Aquela frase na sonata de Vinteuil
Eremita
Madeleine Lemaire ('Madame Verdurin') - foi o que se arranjou, mas espero que compreendam que não podia meter aqui a Rachel Weisz.
Swann enamorou-se de Odette e associou-a a uma frase musical que ouviu na sonata de Vinteuil, num serão em casa dos Verdurin. Parece-me inverosímil. Swann é já um mulherengo experiente e só os jovens namorados têm tendência a associar o namoro a uma melodia. Em todo o caso, Proust faz serviço público, pois lembra-nos que esta tradição precede o aparecimento da MTV e do videoclip. Mas insisto na inverosimilhança, embora mais não possa do que partilhar a minha experiência pessoal e dela fazer regra. Só associo dois namoros a músicas e foram o primeiro e o segundo. Não digo quantos tive, mas asseguro que a probabilidade deste padrão surgir por acaso é extremamente baixa. A primeira música, que tocava na cave onde nos beijámos pela primeira vez, fazia parte da banda sonora do filme Karate Kid.

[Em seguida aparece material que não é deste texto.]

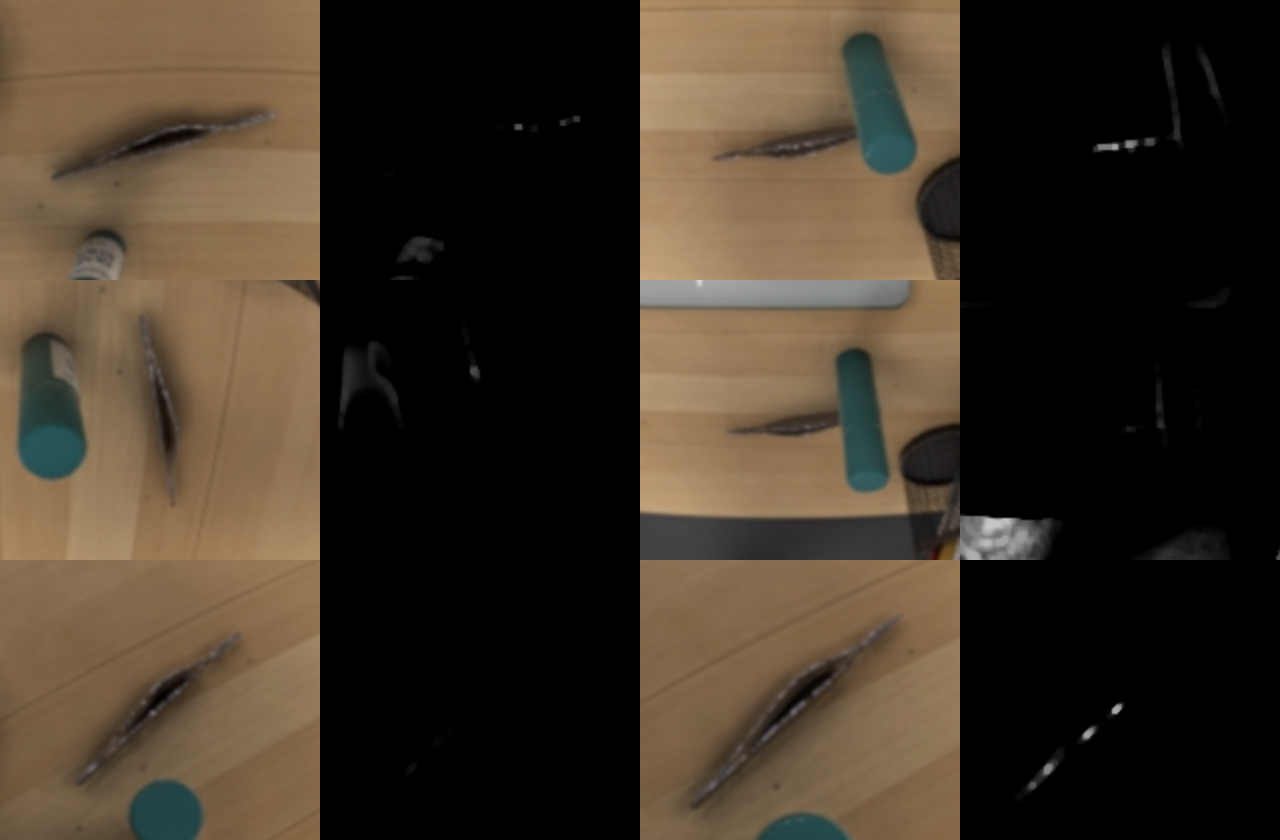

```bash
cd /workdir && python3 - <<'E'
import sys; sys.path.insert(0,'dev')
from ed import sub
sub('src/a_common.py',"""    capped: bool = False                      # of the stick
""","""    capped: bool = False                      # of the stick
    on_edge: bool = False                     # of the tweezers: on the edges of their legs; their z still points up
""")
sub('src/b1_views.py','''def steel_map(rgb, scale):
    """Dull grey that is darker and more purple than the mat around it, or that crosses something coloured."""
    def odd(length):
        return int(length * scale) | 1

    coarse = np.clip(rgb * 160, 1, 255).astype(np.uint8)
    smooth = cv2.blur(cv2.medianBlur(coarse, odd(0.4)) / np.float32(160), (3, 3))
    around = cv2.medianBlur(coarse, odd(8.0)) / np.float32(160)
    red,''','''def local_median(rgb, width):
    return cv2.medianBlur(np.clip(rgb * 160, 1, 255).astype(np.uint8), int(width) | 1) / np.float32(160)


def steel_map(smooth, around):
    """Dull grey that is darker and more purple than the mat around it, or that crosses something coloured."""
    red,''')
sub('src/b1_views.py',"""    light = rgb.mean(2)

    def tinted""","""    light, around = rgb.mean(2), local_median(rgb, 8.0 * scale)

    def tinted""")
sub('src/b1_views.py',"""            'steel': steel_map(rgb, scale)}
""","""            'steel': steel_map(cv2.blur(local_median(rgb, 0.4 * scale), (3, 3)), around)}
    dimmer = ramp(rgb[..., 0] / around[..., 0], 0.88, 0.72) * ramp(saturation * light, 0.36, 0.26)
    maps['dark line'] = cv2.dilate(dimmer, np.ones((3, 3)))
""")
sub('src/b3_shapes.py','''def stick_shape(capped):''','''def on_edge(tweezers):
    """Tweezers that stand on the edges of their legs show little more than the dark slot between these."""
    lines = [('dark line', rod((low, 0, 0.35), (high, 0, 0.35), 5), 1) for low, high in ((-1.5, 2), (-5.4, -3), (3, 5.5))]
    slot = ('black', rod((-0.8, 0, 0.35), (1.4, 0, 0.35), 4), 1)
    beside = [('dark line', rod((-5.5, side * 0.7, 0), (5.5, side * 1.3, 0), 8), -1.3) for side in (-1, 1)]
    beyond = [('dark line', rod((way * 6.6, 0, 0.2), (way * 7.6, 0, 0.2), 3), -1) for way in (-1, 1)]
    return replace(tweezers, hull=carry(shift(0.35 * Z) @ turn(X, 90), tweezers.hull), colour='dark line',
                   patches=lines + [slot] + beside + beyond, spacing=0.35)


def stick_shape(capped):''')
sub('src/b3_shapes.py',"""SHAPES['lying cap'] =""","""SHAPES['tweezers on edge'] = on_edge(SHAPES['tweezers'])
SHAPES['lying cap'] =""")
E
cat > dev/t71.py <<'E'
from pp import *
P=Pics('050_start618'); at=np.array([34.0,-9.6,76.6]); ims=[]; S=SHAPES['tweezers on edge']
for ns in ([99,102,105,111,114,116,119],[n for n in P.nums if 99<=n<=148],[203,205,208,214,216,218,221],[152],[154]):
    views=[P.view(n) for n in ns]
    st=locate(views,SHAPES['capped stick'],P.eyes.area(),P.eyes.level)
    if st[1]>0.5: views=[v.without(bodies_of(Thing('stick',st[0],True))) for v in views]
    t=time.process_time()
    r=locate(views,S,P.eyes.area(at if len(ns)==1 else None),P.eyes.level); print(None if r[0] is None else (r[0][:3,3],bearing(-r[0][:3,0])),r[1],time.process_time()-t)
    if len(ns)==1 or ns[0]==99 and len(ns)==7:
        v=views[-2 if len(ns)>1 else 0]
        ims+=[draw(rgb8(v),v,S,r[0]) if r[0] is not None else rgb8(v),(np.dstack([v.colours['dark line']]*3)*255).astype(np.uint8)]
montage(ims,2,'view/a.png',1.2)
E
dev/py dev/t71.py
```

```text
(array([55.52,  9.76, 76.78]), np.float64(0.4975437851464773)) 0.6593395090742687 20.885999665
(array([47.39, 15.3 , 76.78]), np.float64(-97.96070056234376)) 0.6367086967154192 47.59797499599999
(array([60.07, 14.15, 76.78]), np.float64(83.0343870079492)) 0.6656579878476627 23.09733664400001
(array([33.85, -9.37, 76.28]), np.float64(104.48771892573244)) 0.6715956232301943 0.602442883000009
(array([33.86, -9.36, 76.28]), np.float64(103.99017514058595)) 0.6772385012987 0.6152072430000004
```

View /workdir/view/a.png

Era o The Glory of Love.
Pouco tempo depois, já em pleno segundo namoro, veio a Pavane pour une infante défunte.
A transição Peter Cetera-Maurice Ravel ilustra bem a profunda revolução operada por esta segunda mulher na minha vida, que no fundo radica numa única epifania: a descoberta do gozo do gosto adquirido. Enfim, retomando o tema, nunca mais voltei a associar músicas a namoros ou, o que é mais rigoroso, nunca mais tive prazer em alimentar esse tipo de memória, pois sem esforço poderia recuperar uma música de cama, uma canção para umas férias de Verão, temas para ouvir com o volume muito alto enquanto se aspira a casa em trajes menores e harmoniosa conjugalidade, e até duas canções que escrevi, uma das quais ainda sei de cor, entre outros possíveis recuerdos musicais associados a mulheres. Sucede que não me interessa essa catalogação. Se são vários os motivos para ter desistido, creio que a palavra "catalogação" faz uma síntese feliz, acrescentando apenas que a tralha passional da outra pessoa e a pobreza musical da pop geram a desconfiança insanável de que a associação não é absolutamente exclusiva, mas uma reciclagem, um pouco como a desconfiança que surge quando, pela manhã, na casa onde vive sozinha, ela desaprova que voltemos a vestir as mesmas cuecas e retira da gaveta uns boxers lavados que não nos pertencem. Ao menos o Cetera teve a pureza das coisas instintivas - vá, inconscientes. E o Ravel foi já programado, sim, mas de uma forma que me parece insuperável e que nem sequer resulta de um exercício desonesto de presciência retroactiva que me levasse a retirar sentenças do título da Pavane ou da sua melancólica harmonia, pois o que conta mesmo é a imagem da jovem pianista que amei, de costas, tocando no piano vertical do quarto. Agora o Proust, com aqueles rodriguinhos à Proust:
Or, quelques minutes à peine après que le petit pianiste avait commencé de jouer chez Mme Verdurin, tout d’un coup après une note haute longuement tenue pendant deux mesures, il vit approcher, s’échappant de sous cette sonorité prolongée et tendue comme un rideau sonore pour cacher le mystère de son incubation, il reconnut, secrète, bruissante et divisée, la phrase aérienne et odorante qu’il aimait. Et elle était si particulière, elle avait un charme si individuel et qu’aucun autre n’aurait pu remplacer, que ce fut pour Swann comme s’il eût rencontré dans un salon ami une personne qu’il avait admirée dans la rue et désespérait de jamais retrouver. A la fin, elle s’éloigna, indicatrice, diligente, parmi les ramifications de son parfum, laissant sur le visage de Swann le reflet de son sourire. Mais maintenant il pouvait demander le nom de son inconnue (on lui dit que c’était l’andante de la sonate pour piano et violon de Vinteuil), il la tenait, il pourrait l’avoir chez lui aussi souvent qu’il voudrait, essayer d’apprendre son langage et son secret. (...)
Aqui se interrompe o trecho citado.